In general, Espressif provides an ESP32 development kit board that we can use directly. We don't need to take any effort to make a PCB board and do soldering of the ESP32 chip. A list of ESP32 boards from Espressif can be found at this link: https://www.espressif.com/en/products/hardware/development-boards. We will review the two ESP32 boards: ESP32-PICO-KIT and ESP-WROVER-KIT boards.

ESP32-PICO-KIT is a basic development board that is small in size. This board fits on breadboard PCB, so you can do wiring on it. The board consists of EPS32 chips such as serial USB CP2102 (version 4.0)/CP2102N (version 4.1). You can connect this board to a computer through USB. 
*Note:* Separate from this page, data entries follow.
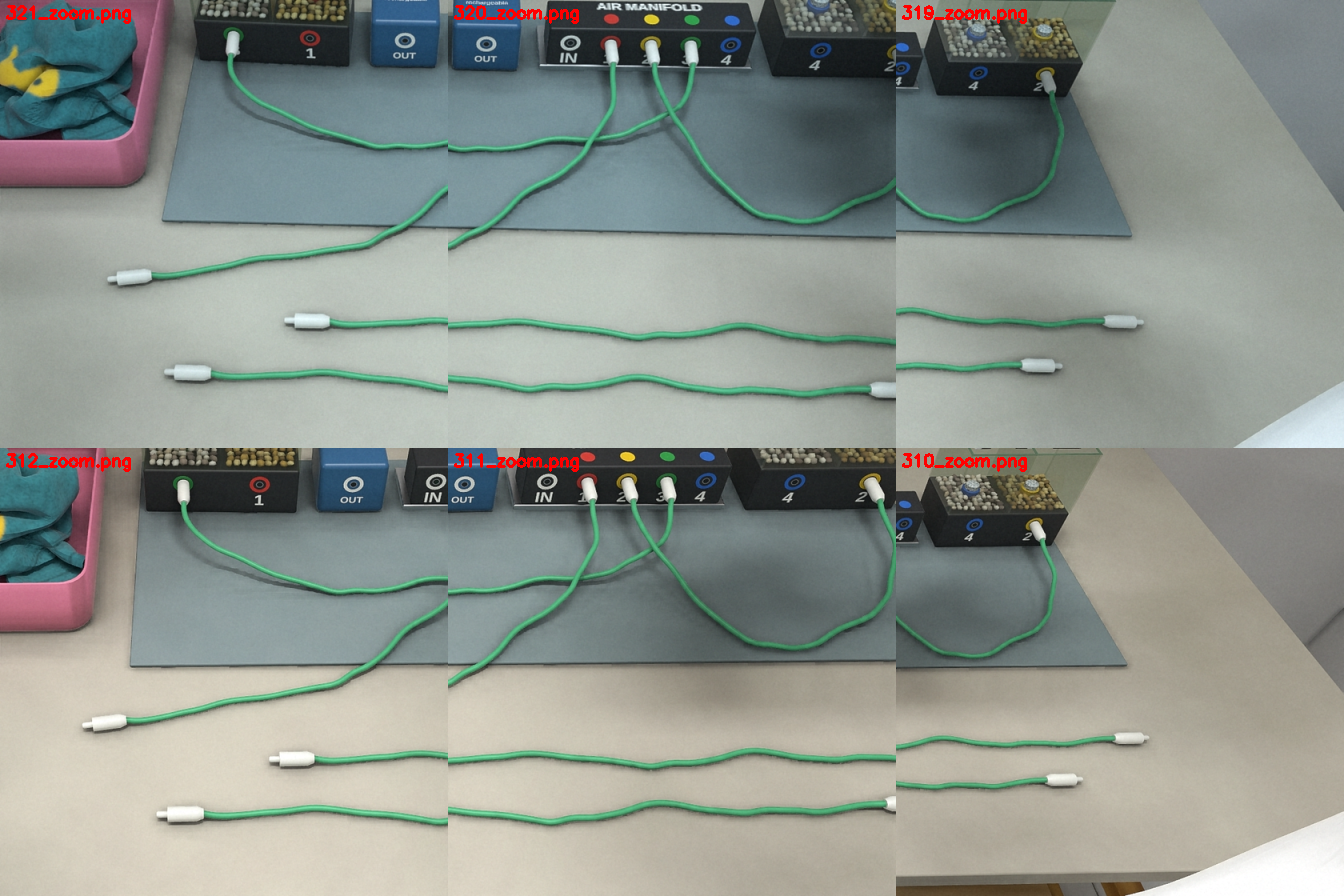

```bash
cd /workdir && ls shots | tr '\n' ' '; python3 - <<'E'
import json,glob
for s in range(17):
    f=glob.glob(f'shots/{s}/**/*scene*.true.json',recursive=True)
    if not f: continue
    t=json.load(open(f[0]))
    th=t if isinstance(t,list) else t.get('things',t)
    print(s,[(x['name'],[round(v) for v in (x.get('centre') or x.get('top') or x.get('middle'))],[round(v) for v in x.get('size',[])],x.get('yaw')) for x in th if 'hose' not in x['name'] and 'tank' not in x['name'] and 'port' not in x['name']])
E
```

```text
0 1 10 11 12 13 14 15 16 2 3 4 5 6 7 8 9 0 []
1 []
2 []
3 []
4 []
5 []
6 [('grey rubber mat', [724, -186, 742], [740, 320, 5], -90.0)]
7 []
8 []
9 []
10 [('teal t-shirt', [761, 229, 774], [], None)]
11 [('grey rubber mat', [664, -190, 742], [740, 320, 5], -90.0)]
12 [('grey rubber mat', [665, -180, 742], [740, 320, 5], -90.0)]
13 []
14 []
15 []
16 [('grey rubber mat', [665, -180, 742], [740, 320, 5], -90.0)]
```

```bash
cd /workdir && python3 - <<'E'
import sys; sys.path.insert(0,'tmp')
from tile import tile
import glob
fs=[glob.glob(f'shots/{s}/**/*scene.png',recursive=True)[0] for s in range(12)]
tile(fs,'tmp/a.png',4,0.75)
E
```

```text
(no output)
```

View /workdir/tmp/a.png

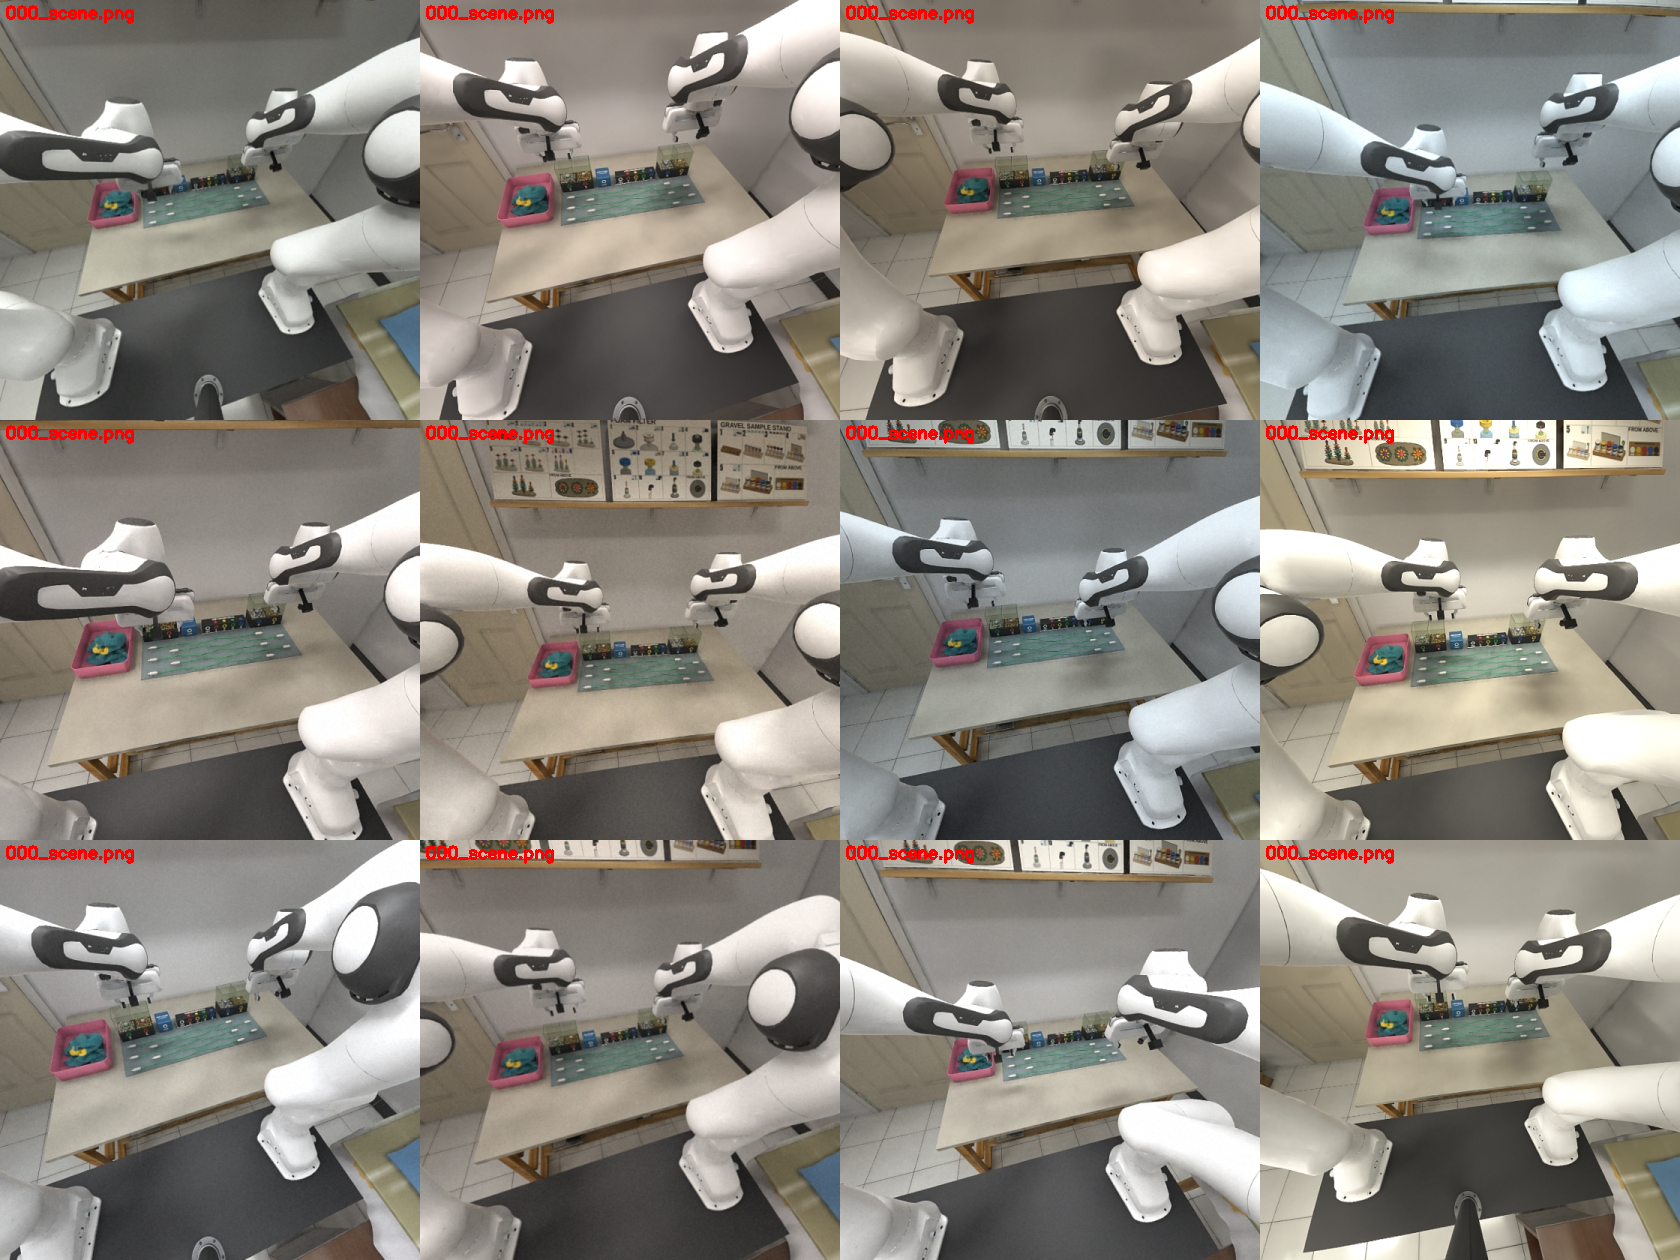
ESP-WROVER-KIT is a complete development board. This consists of various sensors and modules. The board uses ESP32-WROVER for ESP32 board implementation. The following are the main features from ESP-WROVER-KIT:

• JTAG interface on FT2232HL
• Camera connector
• I/O connector
• RGB LED
• Micro SD card slot
• LCD

A form of ESP-WROVER-KIT can be seen in this photo:

We can buy ESP32 chips and modules from Espressif and their distributors. Then, we can make our own development board for ESP32. Sometimes, these boards-based ESP32 boards are sold to the public. In this section, we will review two ESP32 development boards.

SparkFun ESP32 Thing is one of the ESP32 development boards from SparkFun. This board uses the ESP32 chip. The board provides TTL USB to make it possible to communicate with the ESP32 chip. In addition, SparkFun ESP32 Thing has an LiPo connector so we can run the board with a battery. For further information about SparkFun ESP32 Thing, you can visit on this site: https://www.sparkfun.com/products/13907. A form of the SparkFun ESP32 Thing board is shown in the following photo:

Adafruit is an electronic manufacturer and electronic product online store. They make a development board-based ESP32 called Adafruit HUZZAH32 – ESP32 Feather Board. This board uses the ESP32 module. Adafruit HUZZAH32 has a TTL USB and LiPo connector like the SparkFun ESP32 Thing board. You can visit https://www.adafruit.com/product/3405 to purchase this board:

Other board-based ESP32 boards can be found on Alibaba and AliExpress. You can search for ESP32 board as keywords. There are many custom development boards with ESP32 chips or modules.

In this book, I use ESP-WROVER-KIT for testing.

Espressif provides SDK development for ESP32. Technically, there is a guideline document from Espressif on how to set up the ESP32 toolchain. You can follow this guideline for Windows, Linux, and macOS: https://docs.espressif.com/projects/esp-idf/en/latest/get-started/index.html#setup-toolchain.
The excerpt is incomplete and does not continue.